Max Conze, its chief executive officer, said the company's turnover was $2.5 billion last year globally, with Asia accounting for over a third of that.
He said Dyson, which produces air purifiers, fans and vacuum cleaners, doubled its China sales last year and he expects it to triple its business this year in the market.
"I very much see China as being one of Dyson's biggest, if not the biggest, market over the next 3-4 years," he said.
A collaboration with Chinese online retailer Tmall has already helped the company, which first entered China at the end of 2012, grow its online cordless business by 725 percent last year, he said.
Nearly 90 percent of Dyson's technology is sold outside the United Kingdom, to 75 markets, allowing it to claim leading positions in the United States, Japan, Europe and Australia, and rapid growth across Asia, where air-quality concerns affect various countries.
Conze was speaking as a new survey revealed that 60 percent of Chinese people claim they are worried about air quality in public facilities and at work.

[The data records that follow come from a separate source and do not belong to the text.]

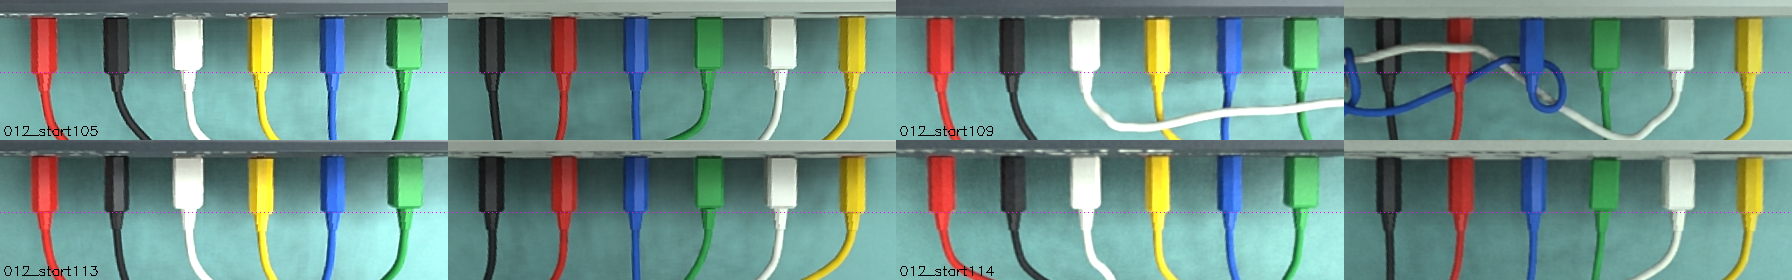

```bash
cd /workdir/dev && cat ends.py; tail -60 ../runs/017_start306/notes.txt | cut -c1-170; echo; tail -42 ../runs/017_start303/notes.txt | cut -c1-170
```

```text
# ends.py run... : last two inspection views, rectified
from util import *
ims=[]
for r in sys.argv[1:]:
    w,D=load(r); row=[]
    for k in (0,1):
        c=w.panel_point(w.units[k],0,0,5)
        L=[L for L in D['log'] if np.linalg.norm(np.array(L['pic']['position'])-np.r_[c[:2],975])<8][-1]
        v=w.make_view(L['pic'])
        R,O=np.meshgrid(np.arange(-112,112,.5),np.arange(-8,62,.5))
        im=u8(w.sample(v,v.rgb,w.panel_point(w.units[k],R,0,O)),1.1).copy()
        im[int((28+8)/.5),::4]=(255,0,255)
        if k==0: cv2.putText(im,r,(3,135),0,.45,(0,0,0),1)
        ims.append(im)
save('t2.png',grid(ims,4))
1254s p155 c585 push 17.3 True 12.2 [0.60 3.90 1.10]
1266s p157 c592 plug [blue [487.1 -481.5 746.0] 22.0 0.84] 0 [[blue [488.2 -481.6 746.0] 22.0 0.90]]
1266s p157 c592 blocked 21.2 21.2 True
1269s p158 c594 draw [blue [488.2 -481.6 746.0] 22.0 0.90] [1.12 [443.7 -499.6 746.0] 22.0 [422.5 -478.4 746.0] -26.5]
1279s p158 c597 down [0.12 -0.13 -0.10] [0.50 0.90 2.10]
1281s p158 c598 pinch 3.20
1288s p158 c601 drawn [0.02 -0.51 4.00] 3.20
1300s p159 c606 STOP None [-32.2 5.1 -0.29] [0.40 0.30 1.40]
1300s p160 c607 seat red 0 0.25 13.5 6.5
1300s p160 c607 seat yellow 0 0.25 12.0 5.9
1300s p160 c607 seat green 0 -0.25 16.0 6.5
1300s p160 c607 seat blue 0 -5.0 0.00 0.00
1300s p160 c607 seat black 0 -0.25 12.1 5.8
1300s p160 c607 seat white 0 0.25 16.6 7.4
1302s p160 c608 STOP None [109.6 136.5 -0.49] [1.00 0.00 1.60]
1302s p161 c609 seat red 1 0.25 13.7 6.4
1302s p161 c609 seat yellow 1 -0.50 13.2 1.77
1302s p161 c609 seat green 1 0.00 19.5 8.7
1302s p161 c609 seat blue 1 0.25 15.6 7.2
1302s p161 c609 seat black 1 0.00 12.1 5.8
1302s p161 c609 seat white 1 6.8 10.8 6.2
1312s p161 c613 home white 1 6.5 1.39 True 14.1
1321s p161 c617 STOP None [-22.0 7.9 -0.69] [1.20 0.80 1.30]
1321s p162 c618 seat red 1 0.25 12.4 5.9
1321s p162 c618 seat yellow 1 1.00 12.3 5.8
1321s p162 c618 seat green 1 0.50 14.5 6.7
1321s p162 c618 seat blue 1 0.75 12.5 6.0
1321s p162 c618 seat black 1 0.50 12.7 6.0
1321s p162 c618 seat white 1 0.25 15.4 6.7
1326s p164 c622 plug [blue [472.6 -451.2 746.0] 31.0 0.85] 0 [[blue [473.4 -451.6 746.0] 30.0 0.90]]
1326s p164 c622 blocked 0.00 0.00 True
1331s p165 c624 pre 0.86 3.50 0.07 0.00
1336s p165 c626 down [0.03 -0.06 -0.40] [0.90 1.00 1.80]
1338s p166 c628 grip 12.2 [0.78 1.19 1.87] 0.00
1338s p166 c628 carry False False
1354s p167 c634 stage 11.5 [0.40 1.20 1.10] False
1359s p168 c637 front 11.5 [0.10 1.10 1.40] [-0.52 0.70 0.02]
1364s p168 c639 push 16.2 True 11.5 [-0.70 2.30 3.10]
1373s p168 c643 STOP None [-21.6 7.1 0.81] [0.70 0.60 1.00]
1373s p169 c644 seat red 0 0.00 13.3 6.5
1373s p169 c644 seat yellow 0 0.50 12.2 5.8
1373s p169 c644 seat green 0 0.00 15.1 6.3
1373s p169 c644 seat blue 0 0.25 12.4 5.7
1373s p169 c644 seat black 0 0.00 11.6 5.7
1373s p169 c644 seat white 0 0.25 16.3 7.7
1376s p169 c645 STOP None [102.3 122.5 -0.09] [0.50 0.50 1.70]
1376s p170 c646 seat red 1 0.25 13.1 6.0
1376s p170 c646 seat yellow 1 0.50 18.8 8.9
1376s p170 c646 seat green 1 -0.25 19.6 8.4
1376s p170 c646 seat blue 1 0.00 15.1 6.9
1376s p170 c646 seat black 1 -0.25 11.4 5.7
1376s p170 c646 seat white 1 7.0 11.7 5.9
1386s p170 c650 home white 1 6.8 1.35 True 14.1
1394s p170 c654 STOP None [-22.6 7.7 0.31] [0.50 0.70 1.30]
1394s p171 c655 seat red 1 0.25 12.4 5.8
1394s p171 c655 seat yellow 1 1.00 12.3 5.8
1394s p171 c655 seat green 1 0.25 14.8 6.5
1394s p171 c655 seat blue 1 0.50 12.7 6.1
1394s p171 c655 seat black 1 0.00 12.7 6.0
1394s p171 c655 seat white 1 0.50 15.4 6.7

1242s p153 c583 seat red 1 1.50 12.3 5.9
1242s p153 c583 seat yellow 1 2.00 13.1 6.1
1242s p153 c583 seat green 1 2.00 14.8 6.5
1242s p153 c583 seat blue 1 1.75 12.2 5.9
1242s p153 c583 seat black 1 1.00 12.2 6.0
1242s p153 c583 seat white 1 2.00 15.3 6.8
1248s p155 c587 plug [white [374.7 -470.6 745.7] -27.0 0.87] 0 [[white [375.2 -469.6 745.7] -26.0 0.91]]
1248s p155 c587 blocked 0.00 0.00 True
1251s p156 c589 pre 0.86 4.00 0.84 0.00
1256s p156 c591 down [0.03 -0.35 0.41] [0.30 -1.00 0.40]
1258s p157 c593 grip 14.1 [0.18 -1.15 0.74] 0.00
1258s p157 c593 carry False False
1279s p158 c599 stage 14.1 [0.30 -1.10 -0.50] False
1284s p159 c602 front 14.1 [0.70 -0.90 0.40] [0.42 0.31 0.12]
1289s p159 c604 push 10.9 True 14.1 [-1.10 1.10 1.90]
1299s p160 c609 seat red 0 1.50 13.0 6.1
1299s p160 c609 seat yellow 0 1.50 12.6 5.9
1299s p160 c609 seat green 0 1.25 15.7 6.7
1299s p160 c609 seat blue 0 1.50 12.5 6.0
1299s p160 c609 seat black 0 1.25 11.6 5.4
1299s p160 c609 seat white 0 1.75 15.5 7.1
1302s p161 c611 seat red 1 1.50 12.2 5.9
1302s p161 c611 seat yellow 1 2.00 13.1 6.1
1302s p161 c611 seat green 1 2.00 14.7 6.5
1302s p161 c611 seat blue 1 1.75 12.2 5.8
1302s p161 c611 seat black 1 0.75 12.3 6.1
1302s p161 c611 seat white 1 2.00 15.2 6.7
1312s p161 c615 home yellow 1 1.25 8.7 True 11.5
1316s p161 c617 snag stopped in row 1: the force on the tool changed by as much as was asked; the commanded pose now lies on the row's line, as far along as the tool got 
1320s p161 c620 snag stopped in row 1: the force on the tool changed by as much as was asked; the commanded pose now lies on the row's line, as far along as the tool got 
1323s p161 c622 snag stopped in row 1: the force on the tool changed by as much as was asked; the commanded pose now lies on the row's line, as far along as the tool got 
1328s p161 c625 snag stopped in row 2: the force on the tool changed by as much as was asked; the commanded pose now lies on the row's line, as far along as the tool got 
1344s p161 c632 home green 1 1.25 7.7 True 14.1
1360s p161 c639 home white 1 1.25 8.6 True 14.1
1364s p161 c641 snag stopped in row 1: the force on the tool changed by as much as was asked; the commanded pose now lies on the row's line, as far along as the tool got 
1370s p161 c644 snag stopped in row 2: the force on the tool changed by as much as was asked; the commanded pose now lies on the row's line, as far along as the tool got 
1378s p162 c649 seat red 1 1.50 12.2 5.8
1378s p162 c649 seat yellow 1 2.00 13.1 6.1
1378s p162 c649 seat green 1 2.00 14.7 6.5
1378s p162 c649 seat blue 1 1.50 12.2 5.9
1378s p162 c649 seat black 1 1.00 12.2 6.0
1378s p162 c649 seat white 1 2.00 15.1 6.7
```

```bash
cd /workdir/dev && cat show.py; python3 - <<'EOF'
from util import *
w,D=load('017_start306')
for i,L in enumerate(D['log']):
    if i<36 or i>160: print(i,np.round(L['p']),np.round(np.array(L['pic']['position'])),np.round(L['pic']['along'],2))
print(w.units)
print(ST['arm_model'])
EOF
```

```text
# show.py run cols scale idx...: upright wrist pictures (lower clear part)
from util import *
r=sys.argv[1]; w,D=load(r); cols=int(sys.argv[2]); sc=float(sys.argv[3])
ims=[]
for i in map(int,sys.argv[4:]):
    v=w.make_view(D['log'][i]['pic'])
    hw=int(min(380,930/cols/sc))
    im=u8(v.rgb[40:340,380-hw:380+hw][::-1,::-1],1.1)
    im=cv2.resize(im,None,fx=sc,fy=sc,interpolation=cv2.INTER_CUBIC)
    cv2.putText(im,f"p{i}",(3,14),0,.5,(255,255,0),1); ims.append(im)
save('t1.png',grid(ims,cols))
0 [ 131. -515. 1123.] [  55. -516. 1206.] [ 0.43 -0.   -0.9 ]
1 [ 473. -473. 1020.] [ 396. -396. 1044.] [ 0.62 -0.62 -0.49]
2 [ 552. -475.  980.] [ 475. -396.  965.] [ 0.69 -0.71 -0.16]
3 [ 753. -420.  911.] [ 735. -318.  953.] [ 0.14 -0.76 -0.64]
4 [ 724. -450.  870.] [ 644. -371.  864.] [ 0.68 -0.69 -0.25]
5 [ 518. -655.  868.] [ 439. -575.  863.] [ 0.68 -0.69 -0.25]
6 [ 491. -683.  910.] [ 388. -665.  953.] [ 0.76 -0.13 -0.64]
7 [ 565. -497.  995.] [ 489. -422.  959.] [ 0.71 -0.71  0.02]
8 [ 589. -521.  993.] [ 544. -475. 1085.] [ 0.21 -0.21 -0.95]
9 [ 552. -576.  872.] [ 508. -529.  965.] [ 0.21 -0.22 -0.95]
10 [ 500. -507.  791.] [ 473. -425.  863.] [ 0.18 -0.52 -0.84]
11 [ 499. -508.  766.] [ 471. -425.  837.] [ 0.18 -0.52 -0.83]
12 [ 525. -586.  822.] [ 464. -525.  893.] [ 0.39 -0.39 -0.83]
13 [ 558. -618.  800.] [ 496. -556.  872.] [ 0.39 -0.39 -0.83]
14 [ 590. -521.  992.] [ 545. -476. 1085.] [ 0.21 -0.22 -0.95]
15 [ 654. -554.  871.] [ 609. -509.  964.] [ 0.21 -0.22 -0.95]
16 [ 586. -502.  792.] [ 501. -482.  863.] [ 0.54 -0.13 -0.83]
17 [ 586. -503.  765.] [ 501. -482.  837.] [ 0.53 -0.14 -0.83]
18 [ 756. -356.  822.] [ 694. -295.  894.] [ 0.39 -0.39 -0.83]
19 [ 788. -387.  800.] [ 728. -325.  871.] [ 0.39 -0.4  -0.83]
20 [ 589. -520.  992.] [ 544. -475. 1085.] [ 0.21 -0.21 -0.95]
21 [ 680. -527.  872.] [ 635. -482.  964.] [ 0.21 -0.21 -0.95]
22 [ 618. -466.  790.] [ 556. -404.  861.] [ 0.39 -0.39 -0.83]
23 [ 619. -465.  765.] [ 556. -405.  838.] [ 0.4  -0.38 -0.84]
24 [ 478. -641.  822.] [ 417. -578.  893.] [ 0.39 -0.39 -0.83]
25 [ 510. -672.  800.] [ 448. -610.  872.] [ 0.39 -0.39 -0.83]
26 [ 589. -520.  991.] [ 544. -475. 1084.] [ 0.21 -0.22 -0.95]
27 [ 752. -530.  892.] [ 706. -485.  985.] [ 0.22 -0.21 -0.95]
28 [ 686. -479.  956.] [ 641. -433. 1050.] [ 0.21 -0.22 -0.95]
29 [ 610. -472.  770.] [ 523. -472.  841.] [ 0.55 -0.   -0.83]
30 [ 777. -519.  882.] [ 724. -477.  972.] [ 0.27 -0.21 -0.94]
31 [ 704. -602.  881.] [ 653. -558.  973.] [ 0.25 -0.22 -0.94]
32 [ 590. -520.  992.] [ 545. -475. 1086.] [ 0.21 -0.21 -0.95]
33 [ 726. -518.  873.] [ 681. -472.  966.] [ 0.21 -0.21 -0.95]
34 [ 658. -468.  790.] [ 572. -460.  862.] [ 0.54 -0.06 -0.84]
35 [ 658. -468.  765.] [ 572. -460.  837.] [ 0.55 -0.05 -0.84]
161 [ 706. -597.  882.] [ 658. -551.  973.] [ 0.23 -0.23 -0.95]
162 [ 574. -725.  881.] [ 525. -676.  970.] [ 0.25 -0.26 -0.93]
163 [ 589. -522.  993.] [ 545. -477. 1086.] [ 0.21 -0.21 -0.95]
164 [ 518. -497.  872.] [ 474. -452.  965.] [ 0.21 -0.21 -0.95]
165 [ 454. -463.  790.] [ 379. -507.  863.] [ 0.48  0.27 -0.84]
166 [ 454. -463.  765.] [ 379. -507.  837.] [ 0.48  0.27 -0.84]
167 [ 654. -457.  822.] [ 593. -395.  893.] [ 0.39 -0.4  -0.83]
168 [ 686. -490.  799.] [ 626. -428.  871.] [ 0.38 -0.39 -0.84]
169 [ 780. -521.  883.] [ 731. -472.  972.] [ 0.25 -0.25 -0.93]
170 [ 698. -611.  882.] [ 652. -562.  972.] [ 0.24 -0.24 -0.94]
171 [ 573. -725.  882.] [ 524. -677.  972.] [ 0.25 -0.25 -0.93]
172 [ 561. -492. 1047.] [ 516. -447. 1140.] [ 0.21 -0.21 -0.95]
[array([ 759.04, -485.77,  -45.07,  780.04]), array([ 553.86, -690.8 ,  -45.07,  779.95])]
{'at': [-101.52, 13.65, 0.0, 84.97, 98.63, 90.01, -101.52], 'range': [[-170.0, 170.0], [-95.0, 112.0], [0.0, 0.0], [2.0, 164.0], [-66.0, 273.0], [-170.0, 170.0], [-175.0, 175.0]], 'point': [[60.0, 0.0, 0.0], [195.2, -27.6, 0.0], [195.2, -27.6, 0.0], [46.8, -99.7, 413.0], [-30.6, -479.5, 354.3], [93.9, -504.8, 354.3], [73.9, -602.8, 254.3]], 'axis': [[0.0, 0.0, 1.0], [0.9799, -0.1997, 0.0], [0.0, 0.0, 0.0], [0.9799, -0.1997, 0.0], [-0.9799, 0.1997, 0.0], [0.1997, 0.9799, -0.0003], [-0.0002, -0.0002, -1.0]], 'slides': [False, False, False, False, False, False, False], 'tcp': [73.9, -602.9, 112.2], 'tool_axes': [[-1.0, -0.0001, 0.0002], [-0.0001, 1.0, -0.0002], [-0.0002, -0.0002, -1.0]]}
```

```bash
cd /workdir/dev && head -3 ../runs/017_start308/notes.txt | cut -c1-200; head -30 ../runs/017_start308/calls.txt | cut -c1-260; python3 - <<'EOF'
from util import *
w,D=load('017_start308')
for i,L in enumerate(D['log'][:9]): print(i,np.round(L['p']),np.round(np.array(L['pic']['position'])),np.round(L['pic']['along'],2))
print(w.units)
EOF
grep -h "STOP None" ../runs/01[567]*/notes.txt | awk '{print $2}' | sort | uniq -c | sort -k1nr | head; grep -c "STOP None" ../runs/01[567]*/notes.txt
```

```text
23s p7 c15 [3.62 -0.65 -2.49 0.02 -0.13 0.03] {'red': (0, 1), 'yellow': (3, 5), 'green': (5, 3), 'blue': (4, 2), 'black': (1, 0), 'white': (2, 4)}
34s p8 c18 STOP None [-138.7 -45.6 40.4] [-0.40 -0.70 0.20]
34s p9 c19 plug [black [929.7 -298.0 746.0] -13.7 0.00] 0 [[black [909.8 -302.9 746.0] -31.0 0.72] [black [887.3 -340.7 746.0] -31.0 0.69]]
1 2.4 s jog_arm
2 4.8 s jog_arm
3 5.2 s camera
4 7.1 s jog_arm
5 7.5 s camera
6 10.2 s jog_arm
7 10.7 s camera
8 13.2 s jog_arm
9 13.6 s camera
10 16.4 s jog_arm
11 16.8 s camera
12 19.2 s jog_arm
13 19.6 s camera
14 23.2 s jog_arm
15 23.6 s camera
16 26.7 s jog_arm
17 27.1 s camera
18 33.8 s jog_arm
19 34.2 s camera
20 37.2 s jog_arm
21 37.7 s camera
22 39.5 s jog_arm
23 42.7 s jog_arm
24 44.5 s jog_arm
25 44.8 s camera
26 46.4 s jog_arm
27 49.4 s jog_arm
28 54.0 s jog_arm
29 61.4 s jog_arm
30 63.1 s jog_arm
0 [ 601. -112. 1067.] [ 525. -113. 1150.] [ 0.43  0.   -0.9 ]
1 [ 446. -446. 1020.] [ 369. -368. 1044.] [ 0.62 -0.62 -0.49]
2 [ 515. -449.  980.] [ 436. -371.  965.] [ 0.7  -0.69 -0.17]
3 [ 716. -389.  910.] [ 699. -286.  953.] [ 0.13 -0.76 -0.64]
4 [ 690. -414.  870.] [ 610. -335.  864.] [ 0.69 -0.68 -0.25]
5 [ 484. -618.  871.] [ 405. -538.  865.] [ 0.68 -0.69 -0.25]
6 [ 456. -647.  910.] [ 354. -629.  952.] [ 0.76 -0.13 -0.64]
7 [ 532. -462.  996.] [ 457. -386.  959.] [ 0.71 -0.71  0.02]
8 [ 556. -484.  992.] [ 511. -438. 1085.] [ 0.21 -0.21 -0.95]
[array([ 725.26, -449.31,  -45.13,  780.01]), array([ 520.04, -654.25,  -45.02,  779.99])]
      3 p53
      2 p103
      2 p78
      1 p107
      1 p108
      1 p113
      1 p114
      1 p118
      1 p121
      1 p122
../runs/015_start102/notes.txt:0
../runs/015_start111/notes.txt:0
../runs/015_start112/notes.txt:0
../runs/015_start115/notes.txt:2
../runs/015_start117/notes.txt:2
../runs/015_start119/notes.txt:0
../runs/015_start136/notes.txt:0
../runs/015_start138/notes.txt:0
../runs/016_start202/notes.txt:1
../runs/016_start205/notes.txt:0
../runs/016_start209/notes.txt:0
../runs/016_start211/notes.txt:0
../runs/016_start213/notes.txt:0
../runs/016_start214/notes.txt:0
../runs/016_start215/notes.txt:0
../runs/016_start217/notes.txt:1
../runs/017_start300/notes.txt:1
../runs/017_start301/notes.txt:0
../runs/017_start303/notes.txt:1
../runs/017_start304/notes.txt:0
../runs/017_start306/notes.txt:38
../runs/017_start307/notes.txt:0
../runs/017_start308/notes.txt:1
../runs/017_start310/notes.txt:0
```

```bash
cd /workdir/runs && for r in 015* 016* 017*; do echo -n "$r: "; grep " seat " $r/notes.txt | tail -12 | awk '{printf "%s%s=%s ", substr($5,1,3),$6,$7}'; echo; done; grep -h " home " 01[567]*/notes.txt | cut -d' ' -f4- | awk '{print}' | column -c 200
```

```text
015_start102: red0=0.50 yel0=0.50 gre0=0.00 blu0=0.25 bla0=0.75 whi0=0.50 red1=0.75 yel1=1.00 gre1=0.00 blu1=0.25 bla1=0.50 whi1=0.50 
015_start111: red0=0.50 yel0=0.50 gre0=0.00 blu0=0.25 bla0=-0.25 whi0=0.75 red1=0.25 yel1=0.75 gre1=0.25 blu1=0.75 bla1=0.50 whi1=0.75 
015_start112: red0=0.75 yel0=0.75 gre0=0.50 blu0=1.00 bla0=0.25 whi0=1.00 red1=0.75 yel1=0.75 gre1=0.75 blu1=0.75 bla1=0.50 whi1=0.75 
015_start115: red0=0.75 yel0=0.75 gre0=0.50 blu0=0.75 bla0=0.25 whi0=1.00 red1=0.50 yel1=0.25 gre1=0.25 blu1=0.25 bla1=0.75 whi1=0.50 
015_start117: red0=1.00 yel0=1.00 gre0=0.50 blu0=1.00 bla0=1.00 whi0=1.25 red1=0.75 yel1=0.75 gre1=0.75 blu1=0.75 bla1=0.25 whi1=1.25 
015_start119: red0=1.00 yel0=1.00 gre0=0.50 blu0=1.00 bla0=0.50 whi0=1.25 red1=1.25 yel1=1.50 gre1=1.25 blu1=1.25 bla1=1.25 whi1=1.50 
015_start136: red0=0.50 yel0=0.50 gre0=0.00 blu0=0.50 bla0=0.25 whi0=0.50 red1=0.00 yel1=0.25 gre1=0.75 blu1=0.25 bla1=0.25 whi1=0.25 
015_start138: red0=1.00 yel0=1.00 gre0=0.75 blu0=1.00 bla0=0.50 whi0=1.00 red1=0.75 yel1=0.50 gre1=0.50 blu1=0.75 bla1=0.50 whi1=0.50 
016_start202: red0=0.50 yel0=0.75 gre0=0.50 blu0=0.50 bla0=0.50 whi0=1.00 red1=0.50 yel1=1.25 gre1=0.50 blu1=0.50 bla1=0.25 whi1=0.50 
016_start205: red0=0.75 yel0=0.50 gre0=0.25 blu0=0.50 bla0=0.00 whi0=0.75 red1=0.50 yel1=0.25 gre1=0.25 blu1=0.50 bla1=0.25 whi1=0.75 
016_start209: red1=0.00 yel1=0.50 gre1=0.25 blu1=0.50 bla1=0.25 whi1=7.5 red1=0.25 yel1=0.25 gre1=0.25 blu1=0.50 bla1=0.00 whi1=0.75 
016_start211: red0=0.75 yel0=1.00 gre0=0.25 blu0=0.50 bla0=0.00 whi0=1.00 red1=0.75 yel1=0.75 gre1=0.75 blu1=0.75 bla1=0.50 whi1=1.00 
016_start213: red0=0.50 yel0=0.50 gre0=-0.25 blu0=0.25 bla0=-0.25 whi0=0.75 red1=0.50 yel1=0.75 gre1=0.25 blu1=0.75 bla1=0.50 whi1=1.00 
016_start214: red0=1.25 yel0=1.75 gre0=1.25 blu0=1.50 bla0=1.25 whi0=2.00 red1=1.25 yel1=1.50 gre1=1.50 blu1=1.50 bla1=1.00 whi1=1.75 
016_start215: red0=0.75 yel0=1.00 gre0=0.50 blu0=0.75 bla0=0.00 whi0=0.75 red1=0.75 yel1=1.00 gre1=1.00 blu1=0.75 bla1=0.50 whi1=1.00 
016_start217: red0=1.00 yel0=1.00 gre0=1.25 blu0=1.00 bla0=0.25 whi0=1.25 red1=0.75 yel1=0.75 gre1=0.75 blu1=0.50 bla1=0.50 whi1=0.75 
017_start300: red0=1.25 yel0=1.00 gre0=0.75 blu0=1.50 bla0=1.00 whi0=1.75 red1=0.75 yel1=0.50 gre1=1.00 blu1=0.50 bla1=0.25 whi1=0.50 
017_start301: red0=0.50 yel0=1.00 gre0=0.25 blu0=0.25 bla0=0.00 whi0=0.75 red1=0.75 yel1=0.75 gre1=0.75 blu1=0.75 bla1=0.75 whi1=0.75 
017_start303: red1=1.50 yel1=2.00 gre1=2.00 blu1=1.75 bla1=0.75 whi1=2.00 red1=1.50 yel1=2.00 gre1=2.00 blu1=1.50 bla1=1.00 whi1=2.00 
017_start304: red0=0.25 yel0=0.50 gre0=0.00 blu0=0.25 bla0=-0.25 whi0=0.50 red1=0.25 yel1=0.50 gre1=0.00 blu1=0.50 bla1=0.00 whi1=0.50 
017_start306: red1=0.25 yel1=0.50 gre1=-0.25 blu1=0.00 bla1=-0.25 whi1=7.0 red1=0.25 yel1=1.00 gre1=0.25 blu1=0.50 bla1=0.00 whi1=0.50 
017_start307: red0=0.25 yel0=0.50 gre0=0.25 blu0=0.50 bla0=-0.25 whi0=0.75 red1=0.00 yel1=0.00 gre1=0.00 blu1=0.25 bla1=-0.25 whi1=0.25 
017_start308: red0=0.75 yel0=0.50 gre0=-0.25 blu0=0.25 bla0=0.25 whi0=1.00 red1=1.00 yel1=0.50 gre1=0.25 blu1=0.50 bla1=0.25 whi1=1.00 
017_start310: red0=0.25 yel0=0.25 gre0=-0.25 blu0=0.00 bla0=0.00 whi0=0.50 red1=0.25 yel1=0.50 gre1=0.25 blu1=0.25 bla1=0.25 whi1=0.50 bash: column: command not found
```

Compiled by Honeywell Inc, the US producer of a variety of commercial and consumer products, the China Indoor Air Quality Industry Association, and independent market research company Ipsos, the survey said about 50 percent of the respondents reported health issues among colleagues, friends, and family, due to polluted indoor air.
Nearly 80 percent of the 2,000 respondents from 10 cities across China said that while they consider household air purification an absolute necessity, many admitted to poor knowledge of air-cleaning technologies and products.
Dyson has committed 1 billion pounds ($1.55 billion) to the research and development of new product technology over the next four years.
It expects to launch 100 new products around the world, and Conze said much of that effort is being driven by its focus on China.